The key to any good exercise programming is to mange the variables of intensity(load), volume, and frequency so as to maximize all three of the major contributors to the stimulus. A mistake we and many others in the industry made for years with our clients is that we tried to maximize intensity to a degree that minimized volume and frequency. The assumption was that intensity was the main driver and in order to increase it we had to keep volume and frequency to a bare minimum. This is as it must be since intensity is inversely proportional to volume and frequency. This worked for making weights go up on a consistent basis, but it left trainees without the actual result they(ourselves included) really desired. We want the plethora of benefits from having a greater amount of metabolically active tissue not just the ability to move more load.
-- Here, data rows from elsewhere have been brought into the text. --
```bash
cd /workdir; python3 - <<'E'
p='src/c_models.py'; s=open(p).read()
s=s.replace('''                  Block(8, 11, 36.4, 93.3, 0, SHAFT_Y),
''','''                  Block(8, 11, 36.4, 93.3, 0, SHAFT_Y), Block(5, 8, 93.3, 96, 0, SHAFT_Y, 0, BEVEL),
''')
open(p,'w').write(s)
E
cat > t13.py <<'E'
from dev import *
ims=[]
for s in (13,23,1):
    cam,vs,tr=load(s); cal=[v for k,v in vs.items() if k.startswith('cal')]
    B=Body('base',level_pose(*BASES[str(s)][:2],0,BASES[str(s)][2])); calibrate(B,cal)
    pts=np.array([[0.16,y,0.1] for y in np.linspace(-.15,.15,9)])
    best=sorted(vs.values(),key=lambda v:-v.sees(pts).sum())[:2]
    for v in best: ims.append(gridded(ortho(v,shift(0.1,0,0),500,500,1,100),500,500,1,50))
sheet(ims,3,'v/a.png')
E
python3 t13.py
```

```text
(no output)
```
Over the years we’ve seen too many people be able to significantly increase the amount of load they can use on their exercises without a significant increase in lean tissue to doubt this phenomenon. A retort to this position is simply that the folks who didn’t gain a significant amount of lean tissue were simply dealt a bad hand genetically. It’s our opinion that this position is an unfortunate cop out in order to protect an antiquated system and to reduce the complexity involved with effective programming. While effective programming is more complicated than the cookie cutter one set to failure programming, it is required if your objective is to derive the actual health benefits overtime from strength training.

 

We don’t have all the answers with regards to training protocols, but our experience over the years has been that more consideration needs to be given to all of the variables involved in a workout if it is to give us the results we are after. The past few years have been an exciting time for us. As we begun to refine our protocols based on the knowledge derived from the fields of motor learning and exercise programming, our clients have reaped much greater benefits from their training. Most report also having less joint pain and feeling more enthused for the workouts. Sounds like a recipe for consistency.

 

Future writing projects will address the ins and outs of our exercise methodology, but suffice to say for now that it is of utmost importance to always ask yourself, “What is getting stronger with my strength training.”